No-one had any confidence in him any more. They slouched across and did a half-hearted search. It was Jordan, yelling and waving frantically, who found her. 'Over here!' He was shuffling off his greatcoat to cover her as they reached him.

She was naked, rain-soaked, blue with cold and not moving. Her wrists and ankles were bound with wire and a gag bit deeply into her mouth. There were angry red marks on her stomach — cigarette burns. Next to her was a plastic carrier bag. A quick look inside revealed Liz's clothing and other objects. Frost dropped to his knees in the muddy ground and felt for a pulse. He could have cried with relief. She was still alive. His penknife sawed through the wire and cut the binding to the gag as Jordan swaddled her in his greatcoat.
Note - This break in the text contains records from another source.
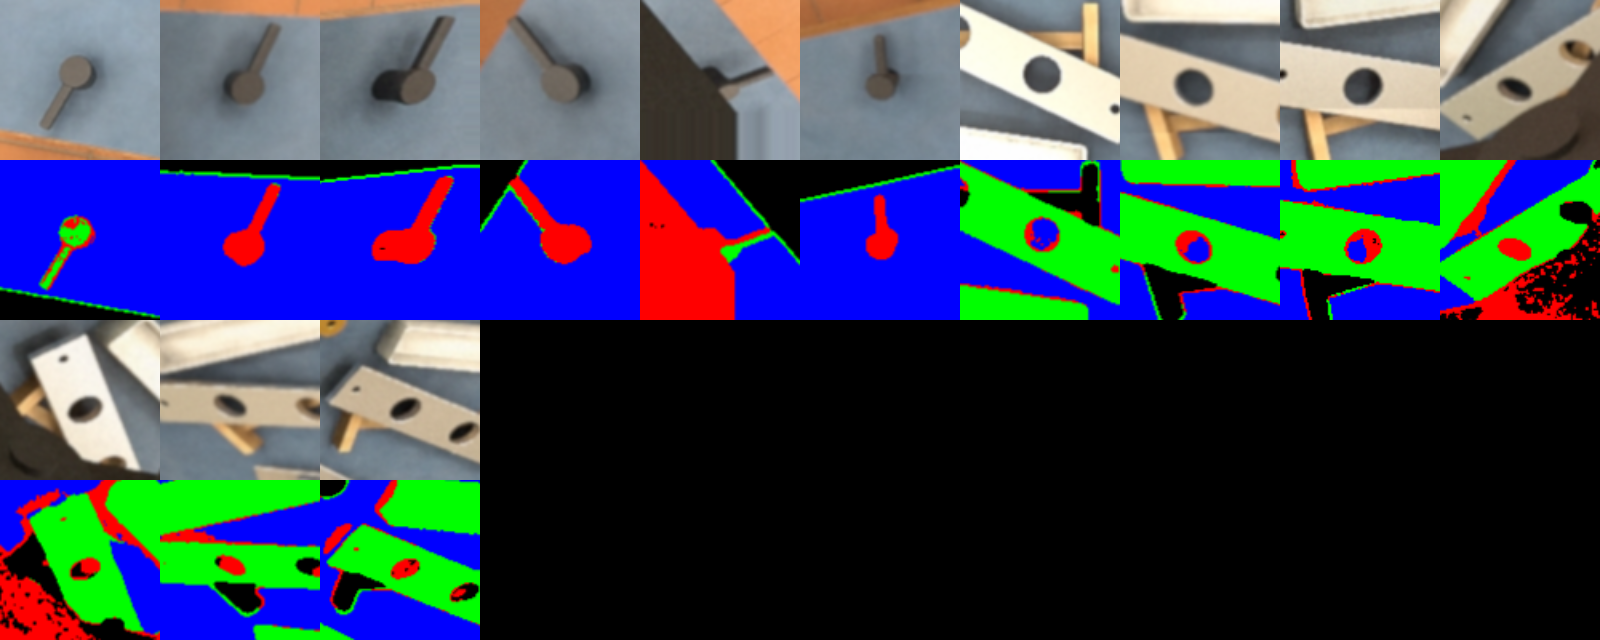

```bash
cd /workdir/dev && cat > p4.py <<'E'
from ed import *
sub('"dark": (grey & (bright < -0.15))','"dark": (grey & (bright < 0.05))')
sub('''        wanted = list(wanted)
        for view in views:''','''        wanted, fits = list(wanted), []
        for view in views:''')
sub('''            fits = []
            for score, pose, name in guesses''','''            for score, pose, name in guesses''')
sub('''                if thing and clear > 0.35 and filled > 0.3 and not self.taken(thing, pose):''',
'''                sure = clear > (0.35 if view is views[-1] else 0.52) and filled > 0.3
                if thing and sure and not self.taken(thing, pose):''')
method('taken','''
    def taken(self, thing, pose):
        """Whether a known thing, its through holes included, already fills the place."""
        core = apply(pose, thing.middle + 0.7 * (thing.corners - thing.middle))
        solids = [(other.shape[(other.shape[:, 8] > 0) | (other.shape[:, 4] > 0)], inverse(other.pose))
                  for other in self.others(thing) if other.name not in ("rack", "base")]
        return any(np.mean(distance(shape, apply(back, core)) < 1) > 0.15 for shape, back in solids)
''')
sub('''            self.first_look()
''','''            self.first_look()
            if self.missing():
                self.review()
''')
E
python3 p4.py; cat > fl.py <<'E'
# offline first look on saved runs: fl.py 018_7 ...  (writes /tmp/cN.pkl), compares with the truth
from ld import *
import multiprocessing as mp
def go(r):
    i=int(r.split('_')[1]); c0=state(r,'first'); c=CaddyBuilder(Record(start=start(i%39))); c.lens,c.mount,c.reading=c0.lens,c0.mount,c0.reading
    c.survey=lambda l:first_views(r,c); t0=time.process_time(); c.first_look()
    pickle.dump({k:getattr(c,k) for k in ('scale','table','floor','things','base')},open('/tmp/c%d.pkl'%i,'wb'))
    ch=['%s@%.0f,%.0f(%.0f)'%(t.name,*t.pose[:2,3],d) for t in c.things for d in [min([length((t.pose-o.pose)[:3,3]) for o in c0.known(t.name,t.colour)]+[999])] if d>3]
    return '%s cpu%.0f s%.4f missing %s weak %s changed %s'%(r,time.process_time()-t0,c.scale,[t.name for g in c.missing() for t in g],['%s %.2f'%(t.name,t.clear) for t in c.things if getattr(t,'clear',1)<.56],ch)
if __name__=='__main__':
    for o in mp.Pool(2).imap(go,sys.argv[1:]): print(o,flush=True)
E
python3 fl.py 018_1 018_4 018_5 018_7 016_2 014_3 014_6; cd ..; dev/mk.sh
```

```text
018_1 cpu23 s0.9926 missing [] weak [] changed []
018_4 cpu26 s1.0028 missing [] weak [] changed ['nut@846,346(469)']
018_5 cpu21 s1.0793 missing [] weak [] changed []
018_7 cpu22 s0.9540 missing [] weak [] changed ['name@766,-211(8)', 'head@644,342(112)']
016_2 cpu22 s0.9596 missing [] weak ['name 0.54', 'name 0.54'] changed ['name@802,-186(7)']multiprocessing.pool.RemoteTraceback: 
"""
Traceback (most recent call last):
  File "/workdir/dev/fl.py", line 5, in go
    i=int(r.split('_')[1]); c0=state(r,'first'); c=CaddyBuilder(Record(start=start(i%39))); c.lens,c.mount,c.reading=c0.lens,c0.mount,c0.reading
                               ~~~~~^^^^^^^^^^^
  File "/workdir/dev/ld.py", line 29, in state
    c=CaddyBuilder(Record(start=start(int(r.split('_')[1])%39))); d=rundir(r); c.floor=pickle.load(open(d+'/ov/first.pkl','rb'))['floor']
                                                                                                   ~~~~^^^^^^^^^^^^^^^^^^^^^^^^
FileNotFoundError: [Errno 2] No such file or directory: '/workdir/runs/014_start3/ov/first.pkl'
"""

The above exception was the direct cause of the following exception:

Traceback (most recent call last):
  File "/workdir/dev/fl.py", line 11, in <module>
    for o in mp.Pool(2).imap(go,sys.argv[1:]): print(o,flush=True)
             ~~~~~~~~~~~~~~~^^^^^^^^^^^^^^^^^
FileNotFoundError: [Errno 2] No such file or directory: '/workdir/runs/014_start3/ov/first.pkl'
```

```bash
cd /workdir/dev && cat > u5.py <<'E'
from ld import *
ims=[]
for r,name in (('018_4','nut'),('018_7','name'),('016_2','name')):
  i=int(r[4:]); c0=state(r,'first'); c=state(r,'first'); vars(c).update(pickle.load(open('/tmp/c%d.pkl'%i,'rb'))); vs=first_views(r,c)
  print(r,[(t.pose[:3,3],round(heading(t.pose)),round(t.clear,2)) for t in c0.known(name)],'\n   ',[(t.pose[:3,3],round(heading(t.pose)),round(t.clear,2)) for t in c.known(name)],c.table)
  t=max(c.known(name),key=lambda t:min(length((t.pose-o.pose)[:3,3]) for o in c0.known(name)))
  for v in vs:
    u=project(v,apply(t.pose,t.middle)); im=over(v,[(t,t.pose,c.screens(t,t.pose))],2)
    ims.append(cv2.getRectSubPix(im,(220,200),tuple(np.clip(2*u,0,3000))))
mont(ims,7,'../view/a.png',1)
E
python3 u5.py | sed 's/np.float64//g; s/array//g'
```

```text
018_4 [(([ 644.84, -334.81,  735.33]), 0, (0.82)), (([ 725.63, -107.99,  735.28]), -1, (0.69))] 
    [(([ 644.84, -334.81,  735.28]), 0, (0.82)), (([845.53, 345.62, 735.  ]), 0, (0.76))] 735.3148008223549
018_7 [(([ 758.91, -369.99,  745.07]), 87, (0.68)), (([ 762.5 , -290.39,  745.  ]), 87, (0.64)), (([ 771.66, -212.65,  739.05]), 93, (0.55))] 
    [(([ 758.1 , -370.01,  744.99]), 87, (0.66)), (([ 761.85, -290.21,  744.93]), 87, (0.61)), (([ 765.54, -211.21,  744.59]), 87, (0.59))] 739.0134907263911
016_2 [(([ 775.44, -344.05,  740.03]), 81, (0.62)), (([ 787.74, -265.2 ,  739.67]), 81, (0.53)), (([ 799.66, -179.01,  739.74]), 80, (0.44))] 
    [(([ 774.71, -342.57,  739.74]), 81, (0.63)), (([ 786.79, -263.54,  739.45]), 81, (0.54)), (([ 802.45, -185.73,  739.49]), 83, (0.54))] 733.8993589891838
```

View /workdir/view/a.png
'Get her in the car,' ordered Frost. 'We'll take her straight to the hospital.'

They went in Burton's car, their clothes steaming with the heating turned up full and Polly Fletcher vigorously massaging ice cold limbs to try and restore the circulation. The sudden jolt of the car hitting a pot-hole made Liz's eyes snap open. She looked from side to side in terror. 'It's all right, love,' soothed Frost. 'You're safe. We're taking you to hospital.' She stared at him, then shook her head violently, muttering something he had to bend his head closer to hear. 'What was that, love?'

Her teeth were chattering as she forced the words out. 'I don't want to go to hospital.'

The WPG patted her arm. 'We want the doctor to examine you.'

'No.' She struggled to sit up. 'I don't want to go to hospital. I don't want to be examined.' Near hysterical, she leant over and tried to reach the door handle. Her voice was shrill and insistent. 'Stop the car. I'm not going to the hospital.'

'All right, all right,' murmured Frost, gently restraining her. 'What do you want to do?'

'I want to get back home. I want a shower. I want to get clean…'

'All right,' nodded Frost. 'If that's what you want.' To Burton he said: 'Take her home, son, take her home.'

From the canteen above the murder incident room came sounds of drunken singing, thuds and the glass shattering, almost a replay of the night the coachload of drunken football supporters had been brought in. The teams were celebrating the successful outcome of the search and the solving of the serial murders. Frost had looked in briefly just to show willing, but was in no mood to celebrate.